Participants will be excluded from the study in case they present one or more of the following criteria: (a) less than 6 years of formal education; (b) unable to attend Zoom meetings unaided; (c) unable to complete self-report measures unaided; (d) presence of pain-related comorbidities (e.g. fibromyalgia or osteoarthritis); (e) presence of other comorbid medical conditions that may cause fatigue, such as anaemia (Hb < 10 mg/dL), uncontrolled hypothyroidism, or cancer; (f) presence of severe psychological symptoms or disorders (e.g. psychosis, severe depression, substance abuse); (g) currently undergoing psychological or formal psychiatric treatment; (h) pregnant patients; (i) presence of high levels of disability (advanced articular/bone erosion); and (j) inability or refusal to provide informed consent. Those who decline to participate will be inquired about the underlying reasons.
Who will take informed consent? {26a}
The potentially eligible patients will be contacted by the research nurse who will explain the study and invite them to participate. Willing patients will receive the informed consent form with detailed information and will have the opportunity to clarify any issue with the rheumatologist from the research team to ensure a full understanding of the entire clinical trial. Only patients who are freely willing to participate and sign the written informed consent will be recruited. Participant’s written consent will be obtained prior to any study procedures.

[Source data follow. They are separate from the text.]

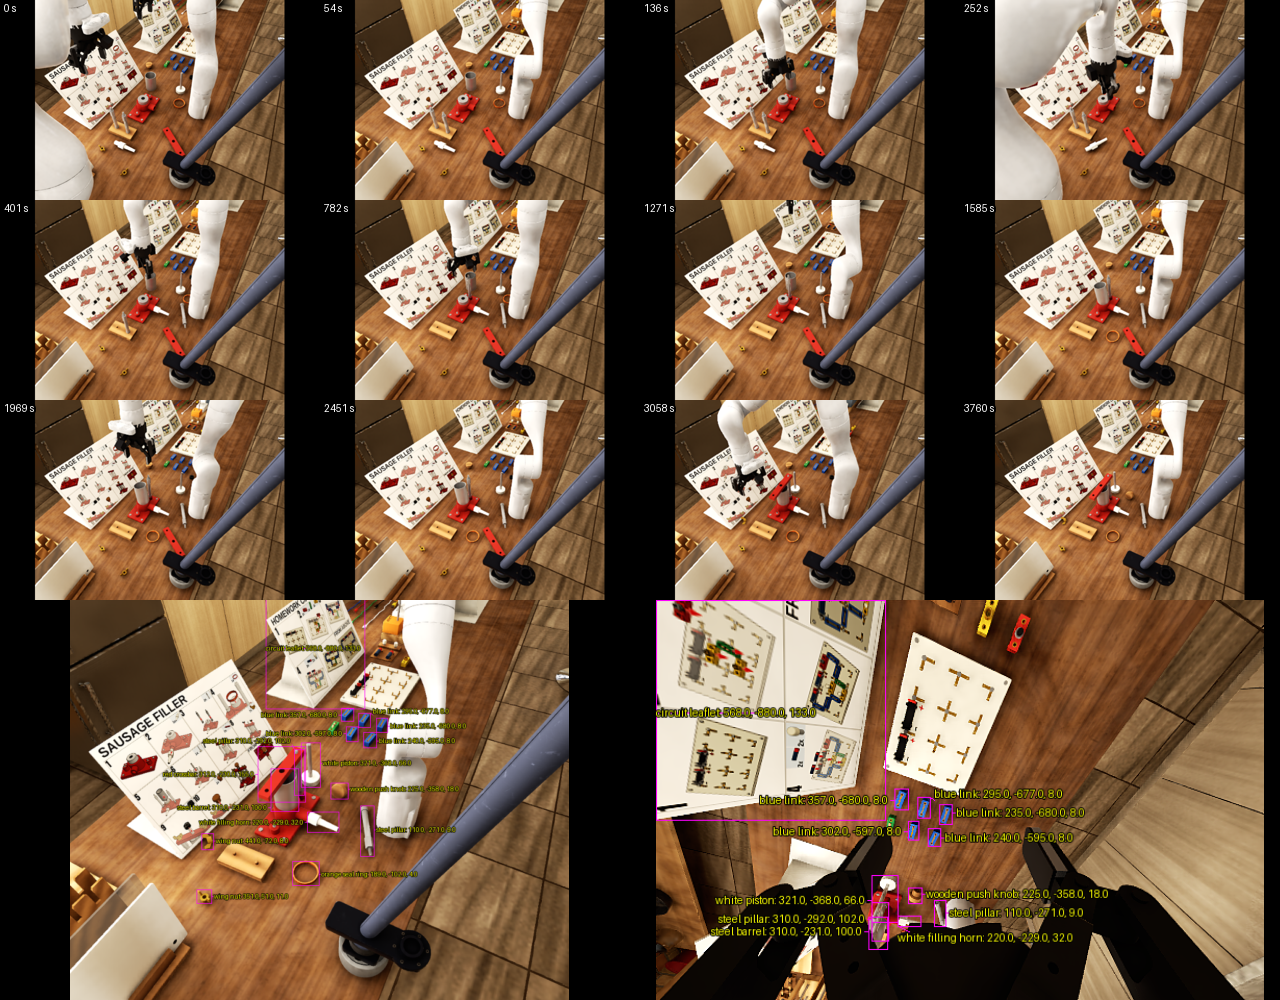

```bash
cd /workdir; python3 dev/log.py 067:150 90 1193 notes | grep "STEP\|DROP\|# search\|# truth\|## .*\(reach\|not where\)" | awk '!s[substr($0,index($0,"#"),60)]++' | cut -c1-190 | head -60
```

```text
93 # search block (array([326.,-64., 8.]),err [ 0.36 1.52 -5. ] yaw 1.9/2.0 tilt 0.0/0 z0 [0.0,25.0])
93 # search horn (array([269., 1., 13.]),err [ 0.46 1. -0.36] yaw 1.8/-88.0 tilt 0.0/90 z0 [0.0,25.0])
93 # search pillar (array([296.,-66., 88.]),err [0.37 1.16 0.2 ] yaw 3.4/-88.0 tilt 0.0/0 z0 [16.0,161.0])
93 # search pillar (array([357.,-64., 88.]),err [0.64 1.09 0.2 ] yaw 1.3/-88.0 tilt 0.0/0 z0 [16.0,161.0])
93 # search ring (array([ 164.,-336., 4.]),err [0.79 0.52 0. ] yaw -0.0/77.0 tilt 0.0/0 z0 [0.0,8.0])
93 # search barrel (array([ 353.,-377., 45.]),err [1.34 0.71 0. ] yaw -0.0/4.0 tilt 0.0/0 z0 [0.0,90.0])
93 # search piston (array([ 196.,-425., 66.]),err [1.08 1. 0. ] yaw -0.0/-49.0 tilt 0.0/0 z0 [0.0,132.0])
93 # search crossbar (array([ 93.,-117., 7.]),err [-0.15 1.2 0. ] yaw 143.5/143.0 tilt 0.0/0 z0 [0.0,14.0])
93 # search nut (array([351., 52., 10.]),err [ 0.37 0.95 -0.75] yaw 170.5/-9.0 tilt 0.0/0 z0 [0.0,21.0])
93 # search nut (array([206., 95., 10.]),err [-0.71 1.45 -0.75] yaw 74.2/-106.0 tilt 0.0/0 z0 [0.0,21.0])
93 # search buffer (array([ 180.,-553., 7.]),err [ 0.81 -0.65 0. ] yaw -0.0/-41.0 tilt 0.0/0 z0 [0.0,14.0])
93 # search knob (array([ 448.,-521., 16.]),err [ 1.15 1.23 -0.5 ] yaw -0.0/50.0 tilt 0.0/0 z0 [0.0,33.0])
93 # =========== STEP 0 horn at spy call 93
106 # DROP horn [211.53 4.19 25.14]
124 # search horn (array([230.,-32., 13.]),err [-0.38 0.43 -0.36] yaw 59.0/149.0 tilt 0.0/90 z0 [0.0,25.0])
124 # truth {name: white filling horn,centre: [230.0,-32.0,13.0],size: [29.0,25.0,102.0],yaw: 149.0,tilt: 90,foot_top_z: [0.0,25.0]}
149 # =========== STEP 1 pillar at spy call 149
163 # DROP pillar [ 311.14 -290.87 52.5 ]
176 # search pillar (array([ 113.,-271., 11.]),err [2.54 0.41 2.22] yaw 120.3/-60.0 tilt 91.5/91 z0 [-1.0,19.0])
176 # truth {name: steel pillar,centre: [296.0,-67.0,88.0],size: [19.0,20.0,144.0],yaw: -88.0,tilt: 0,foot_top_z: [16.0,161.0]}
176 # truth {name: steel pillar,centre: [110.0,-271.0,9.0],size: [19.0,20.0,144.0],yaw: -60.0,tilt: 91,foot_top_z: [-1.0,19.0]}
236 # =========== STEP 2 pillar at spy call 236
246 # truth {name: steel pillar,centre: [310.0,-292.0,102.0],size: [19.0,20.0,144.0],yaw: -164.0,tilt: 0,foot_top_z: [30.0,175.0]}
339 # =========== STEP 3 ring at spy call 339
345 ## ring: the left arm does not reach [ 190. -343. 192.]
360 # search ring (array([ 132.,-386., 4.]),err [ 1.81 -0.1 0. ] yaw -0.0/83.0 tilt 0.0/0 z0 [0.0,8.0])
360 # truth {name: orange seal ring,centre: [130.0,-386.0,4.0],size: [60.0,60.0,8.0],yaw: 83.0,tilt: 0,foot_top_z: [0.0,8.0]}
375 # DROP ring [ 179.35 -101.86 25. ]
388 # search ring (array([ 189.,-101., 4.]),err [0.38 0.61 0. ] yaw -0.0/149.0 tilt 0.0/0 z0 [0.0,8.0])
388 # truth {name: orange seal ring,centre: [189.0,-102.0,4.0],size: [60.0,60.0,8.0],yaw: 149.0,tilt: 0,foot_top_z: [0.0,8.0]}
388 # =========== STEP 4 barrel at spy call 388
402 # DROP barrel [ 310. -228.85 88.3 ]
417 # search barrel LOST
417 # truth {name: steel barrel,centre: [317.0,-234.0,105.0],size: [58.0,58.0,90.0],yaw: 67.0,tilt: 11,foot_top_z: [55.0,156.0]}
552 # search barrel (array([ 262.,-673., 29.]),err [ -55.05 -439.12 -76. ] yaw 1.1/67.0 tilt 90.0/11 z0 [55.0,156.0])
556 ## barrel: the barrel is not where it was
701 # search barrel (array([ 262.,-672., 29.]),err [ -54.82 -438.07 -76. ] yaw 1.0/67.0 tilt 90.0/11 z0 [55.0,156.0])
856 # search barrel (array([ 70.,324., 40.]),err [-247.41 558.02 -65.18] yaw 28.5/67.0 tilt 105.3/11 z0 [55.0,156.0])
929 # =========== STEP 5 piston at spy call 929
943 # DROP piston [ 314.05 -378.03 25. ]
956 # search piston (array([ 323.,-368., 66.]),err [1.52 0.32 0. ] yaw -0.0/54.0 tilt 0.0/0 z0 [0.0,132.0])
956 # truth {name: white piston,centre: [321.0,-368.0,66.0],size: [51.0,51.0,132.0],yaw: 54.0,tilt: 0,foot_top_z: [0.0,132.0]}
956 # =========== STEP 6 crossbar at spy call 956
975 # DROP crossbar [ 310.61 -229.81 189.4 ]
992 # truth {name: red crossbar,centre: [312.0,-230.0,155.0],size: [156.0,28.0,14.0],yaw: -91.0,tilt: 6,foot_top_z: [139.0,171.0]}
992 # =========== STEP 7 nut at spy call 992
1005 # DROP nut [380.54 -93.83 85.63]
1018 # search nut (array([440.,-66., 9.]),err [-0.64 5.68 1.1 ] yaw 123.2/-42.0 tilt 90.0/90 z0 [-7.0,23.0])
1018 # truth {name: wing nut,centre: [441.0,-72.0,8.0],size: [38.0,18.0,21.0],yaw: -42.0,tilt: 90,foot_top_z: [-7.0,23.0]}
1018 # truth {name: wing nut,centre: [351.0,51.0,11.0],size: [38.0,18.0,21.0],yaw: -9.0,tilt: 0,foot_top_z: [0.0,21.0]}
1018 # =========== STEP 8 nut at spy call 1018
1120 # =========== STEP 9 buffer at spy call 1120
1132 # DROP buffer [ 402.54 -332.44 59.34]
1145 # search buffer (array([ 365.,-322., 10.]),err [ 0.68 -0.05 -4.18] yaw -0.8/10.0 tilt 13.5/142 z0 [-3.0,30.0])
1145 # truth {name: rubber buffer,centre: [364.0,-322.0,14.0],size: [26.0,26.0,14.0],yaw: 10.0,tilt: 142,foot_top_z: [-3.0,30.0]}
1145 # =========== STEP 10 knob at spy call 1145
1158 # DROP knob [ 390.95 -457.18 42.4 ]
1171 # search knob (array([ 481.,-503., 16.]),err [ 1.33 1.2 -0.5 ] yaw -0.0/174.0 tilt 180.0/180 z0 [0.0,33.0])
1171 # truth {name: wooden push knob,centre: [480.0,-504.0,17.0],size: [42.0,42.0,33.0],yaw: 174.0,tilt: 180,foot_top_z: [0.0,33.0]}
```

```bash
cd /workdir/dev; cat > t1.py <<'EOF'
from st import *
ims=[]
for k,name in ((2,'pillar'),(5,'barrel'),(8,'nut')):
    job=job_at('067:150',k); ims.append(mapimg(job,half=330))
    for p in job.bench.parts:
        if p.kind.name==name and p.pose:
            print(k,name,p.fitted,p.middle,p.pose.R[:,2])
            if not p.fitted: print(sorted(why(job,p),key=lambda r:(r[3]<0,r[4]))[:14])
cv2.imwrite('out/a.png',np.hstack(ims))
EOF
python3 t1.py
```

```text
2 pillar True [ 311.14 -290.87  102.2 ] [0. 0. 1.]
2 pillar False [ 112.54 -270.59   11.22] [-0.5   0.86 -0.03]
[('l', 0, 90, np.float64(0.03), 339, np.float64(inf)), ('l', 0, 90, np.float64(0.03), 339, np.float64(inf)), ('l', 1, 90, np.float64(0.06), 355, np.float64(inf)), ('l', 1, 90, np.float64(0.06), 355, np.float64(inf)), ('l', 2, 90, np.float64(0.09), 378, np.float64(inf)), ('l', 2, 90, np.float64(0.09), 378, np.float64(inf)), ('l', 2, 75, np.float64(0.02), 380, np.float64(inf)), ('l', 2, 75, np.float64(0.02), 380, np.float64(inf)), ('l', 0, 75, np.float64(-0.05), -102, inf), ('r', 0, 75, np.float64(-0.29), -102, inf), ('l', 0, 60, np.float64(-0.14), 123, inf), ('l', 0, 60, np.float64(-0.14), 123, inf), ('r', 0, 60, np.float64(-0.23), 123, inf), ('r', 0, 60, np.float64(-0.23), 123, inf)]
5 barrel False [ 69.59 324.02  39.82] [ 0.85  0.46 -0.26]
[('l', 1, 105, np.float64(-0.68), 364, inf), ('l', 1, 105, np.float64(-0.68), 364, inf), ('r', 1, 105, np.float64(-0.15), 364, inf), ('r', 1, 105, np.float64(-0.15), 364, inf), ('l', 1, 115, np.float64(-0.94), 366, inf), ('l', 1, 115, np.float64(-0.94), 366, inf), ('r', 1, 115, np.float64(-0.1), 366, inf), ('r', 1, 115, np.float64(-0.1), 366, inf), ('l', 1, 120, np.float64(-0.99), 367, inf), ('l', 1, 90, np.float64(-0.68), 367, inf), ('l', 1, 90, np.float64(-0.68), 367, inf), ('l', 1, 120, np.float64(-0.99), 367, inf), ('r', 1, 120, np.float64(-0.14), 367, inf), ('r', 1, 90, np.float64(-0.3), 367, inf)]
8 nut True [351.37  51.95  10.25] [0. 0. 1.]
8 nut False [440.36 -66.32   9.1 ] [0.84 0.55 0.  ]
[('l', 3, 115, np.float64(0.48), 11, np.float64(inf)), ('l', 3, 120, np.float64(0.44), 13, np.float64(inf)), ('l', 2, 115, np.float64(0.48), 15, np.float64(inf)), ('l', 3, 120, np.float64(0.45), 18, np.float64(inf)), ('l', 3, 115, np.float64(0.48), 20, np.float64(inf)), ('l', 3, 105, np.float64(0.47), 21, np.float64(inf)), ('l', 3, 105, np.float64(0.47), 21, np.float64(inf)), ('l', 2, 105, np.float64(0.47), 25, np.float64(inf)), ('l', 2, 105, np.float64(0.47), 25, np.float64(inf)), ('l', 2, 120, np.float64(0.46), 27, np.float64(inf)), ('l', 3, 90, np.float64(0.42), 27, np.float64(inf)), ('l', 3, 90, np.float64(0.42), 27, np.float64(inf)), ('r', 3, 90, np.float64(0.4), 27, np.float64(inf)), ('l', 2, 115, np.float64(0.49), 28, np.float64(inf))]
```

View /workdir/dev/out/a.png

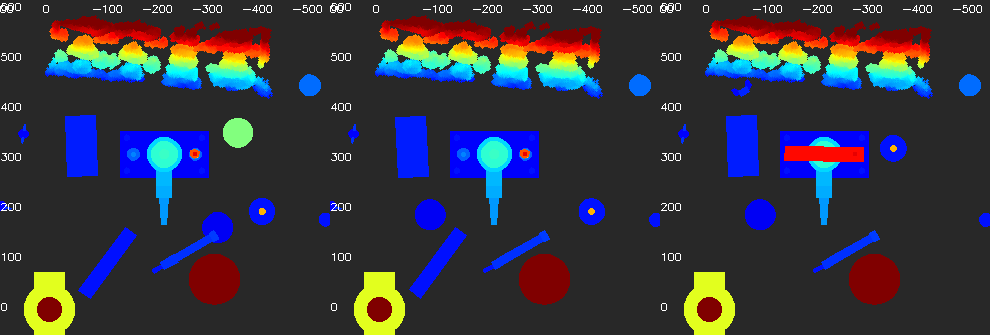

Additional consent provisions for collection and use of participant data and biological specimens {26b}
This trial does not involve collecting biological specimens for storage. There are no ancillary studies that require additional consent provisions.
Interventions
Explanation for the choice of comparators {6b}
All patients will be treated with the standard of care (TAU). The difference between arms will be the addition of the Compassion and Mindfulness Intervention for RA.
Intervention description {11a}
Development of the intervention the MITIG.RA programme follows the Medical Research Council’s (MRC) framework for the development of complex interventions, last updated in 2019 [60] and was developed by a multidisciplinary team with clinical and academic experience in RA, composed of rheumatologists, nurses, and psychologists. MITIG.RA design was informed by existing protocols of individual and hybrid mindfulness, acceptance, and compassion-based interventions [42, 49] and on the RAFT study [61].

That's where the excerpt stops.